On Thu, Aug 10, 2006 at 06:01:48PM +0100, David Lee wrote:
> This is intended merely as a set of random thoughts. No criticism is
> intended! Honestly.
>
> 1. Recent emails to the "-dev" list have identified various problems in
> the code, and Lars M-B has suggested on a few occasions that janitorial
> work on the code would be welcome.
>
> 2. My own minor dabblings at various places across the code (mainly to try
> to pin down Solaris-driven problems and to try to rectify them in an
> OS-independent manner) have identified various places where the code makes
> assumptions (unintentional, I'm sure) about the environment (e.g. sh/bash)

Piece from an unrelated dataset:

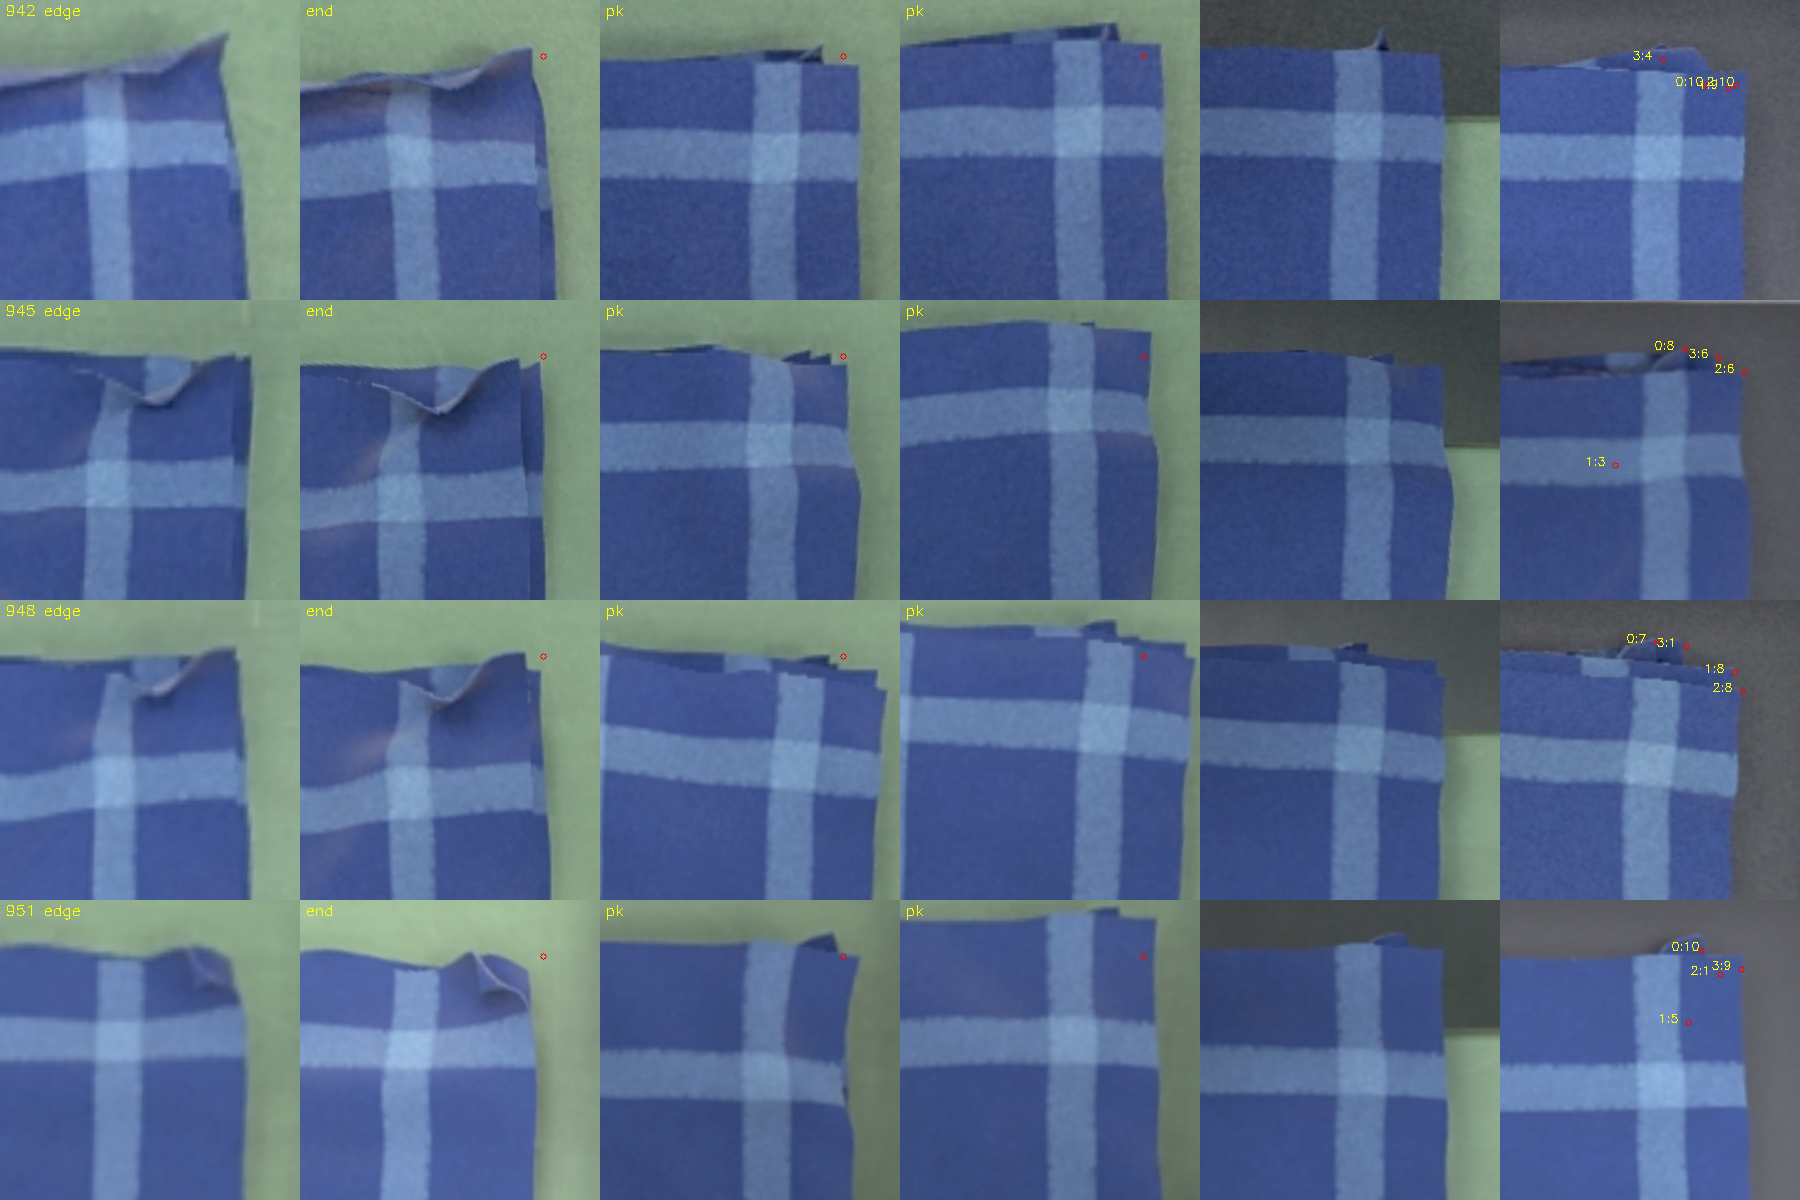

> and is inconsistent in naming relocatable directories ("HA_VAR*" etc.).
>
> 3. Bugs lurk on non-Linux implementations. We still don't pass BSC on
> non-Linux systems (Solaris, BSD). Why? What features of the coding cause
> these failures?
>
> 4. Debugging for an outsider (such as me) is a headache: for one thing the
> internal documentation and commenting is lacking in too many places.
>
> 5. A colleague here (Andrew Stribblehill) and I have long had a gut
> feeling (instinct, etc.) that the overall code base just feels too big.
> (Put another way: if the supplier were Microsoft, the word "bloat" would
> be surfacing!) There's a vast amount of code: but what does it all
> actually, really, ultimately do? And does it do it in a "best practice"
> manner or only in a "get the job done" manner?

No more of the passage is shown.